To improve osteoporosis (OSP) management following minimal trauma fracture (MTF) with few additional resources. Population intervention with serial cross-sectional analysis. Regional setting involving primary care, base hospital and private hospital. Patients with MTF. A 'Fracture Card' prompting OSP management was provided to all patients post-MTF. Patients were encouraged to attend their general practitioner (GP) with this to discuss bone health issues. The 2-year intervention was supported by a public health education campaign.

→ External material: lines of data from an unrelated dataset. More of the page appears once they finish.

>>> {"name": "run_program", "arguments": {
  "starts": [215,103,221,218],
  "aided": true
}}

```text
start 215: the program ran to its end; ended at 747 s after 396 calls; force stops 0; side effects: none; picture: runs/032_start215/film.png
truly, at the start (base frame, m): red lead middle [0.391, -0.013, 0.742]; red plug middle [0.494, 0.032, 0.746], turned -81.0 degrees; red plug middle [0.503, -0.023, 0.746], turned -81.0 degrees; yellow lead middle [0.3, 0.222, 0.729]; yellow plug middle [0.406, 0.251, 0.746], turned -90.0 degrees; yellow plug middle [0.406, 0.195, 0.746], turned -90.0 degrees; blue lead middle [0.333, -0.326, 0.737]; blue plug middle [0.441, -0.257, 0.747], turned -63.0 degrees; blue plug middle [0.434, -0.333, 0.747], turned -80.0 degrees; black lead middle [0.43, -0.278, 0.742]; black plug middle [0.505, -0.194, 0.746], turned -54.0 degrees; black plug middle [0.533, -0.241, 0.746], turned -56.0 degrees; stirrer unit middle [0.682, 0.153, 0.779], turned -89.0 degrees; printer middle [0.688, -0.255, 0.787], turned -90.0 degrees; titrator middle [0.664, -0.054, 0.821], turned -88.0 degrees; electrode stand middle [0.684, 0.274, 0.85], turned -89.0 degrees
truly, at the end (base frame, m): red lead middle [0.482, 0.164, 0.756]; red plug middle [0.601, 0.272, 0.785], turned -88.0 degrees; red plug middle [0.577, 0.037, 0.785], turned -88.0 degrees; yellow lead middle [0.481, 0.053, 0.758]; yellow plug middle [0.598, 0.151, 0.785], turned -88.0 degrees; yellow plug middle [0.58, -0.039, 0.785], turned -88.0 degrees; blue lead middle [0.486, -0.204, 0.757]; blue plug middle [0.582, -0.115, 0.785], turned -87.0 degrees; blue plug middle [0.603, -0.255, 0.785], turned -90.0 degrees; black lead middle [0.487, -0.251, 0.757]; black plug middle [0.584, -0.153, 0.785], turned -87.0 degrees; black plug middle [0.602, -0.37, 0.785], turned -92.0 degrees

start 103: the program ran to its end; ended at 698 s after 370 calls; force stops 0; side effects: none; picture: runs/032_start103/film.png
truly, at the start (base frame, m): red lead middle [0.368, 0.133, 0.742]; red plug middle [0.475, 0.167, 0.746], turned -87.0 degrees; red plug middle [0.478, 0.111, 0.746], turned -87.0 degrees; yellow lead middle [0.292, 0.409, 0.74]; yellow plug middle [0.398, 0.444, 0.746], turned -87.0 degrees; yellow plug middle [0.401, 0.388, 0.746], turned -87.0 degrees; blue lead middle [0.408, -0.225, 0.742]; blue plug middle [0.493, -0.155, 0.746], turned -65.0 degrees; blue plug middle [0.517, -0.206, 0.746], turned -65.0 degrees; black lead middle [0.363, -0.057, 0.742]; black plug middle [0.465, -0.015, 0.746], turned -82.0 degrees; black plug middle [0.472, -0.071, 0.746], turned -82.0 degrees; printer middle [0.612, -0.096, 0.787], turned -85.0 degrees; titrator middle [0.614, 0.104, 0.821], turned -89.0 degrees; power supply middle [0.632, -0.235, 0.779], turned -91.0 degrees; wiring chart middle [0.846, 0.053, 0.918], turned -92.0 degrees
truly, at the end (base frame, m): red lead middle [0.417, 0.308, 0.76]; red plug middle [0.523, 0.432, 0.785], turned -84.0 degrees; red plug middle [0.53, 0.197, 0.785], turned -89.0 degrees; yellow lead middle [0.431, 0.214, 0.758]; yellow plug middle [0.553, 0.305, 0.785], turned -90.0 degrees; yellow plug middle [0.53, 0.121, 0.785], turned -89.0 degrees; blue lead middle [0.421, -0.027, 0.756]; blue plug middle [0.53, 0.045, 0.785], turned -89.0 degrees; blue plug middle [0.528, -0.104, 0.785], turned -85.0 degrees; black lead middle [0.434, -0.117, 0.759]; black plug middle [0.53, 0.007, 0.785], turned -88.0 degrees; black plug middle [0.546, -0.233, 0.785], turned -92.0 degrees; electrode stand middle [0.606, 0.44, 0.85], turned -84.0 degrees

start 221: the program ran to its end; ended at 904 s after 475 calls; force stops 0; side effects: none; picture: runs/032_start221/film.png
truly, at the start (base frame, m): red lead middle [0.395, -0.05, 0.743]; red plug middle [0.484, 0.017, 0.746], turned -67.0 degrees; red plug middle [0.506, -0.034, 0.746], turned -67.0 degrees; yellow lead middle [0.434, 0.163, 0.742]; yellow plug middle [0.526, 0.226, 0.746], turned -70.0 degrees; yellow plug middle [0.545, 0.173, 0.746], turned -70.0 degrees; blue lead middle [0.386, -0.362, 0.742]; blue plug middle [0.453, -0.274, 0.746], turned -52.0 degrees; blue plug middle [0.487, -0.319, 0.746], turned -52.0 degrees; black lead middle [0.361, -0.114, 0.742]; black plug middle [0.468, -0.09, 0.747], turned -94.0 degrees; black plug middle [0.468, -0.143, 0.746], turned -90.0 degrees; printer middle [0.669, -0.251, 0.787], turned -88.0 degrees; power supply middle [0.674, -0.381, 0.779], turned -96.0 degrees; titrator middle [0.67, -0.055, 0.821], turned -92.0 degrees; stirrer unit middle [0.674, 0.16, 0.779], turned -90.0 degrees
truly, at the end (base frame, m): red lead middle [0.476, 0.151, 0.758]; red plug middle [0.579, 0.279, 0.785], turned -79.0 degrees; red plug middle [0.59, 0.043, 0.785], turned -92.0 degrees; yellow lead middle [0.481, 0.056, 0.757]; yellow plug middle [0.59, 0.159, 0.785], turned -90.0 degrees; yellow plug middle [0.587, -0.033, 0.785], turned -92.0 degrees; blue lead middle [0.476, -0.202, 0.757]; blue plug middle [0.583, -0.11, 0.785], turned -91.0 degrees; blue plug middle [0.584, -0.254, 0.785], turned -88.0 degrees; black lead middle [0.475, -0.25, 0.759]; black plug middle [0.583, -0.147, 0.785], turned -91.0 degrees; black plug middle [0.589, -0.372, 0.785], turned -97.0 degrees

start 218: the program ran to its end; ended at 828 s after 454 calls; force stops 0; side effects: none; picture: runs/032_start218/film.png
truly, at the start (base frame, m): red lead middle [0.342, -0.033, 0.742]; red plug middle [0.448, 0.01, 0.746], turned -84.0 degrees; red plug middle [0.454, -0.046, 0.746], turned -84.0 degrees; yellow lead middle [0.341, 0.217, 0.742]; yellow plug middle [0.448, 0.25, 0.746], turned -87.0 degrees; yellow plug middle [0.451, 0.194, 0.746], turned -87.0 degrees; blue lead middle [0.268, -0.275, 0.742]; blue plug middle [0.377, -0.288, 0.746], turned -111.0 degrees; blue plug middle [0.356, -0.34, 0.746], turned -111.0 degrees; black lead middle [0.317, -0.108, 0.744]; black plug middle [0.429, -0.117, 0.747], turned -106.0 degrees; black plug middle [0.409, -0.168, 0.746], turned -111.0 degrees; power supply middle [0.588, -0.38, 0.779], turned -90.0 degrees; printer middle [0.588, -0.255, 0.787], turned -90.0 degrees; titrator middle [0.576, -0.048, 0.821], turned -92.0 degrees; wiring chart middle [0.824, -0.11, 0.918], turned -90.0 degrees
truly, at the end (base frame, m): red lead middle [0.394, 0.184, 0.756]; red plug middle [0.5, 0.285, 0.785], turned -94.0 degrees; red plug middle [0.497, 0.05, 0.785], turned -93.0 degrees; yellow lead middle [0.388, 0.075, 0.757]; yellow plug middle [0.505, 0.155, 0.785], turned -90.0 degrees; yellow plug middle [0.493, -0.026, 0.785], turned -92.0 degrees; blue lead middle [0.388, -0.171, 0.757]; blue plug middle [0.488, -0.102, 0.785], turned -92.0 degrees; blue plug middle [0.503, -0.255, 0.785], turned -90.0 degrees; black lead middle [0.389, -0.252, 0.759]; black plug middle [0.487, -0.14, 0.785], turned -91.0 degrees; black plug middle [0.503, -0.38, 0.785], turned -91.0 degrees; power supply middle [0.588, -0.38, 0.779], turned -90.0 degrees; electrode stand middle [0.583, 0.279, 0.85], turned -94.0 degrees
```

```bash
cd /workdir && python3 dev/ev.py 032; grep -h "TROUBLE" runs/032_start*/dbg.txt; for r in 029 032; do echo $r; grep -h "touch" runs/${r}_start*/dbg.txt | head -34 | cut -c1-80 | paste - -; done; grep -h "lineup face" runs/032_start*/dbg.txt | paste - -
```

Number of (i) serum 25-OH vitamin D assays, (ii) dual-energy X-ray absorptiometry (DXA) scans, and (iii) new Pharmaceutical Benefits Scheme (PBS)-subsidised prescriptions for bone protective therapy (bisphosphonates, raloxifene, strontium, teriparatide, denosumab). The number of serum 25-OH vitamin D assays ordered in Coffs Harbour increased from 329 ± 15 per month (July 2009-June 2010) to 568 ± 21 (July 2010-June 2012; P < 0.001). The number of DXA scans performed per month increased from 192 ± 14 (July 2009-June 2010) to 296 ± 12 (July 2010-June 2012; P < 0.001). There was no difference in the number of new PBS-subsidised prescriptions for bone protective therapy in the Coffs statistical subdivision over that time (176 ± 3.8 per month, July 2009-June 2010 versus 180 ± 3.5, July 2010-June 2012, P > 0.05). The intervention was associated with an increased number of 25-OH vitamin D assays and DXA scans but not with more prescriptions for bone protective therapy. This suggests that a public health education campaign and provision of a 'prompt' for GPs was only partially successful at improving OSP management post-MTF. This has driven establishment of a Fracture Liaison Service.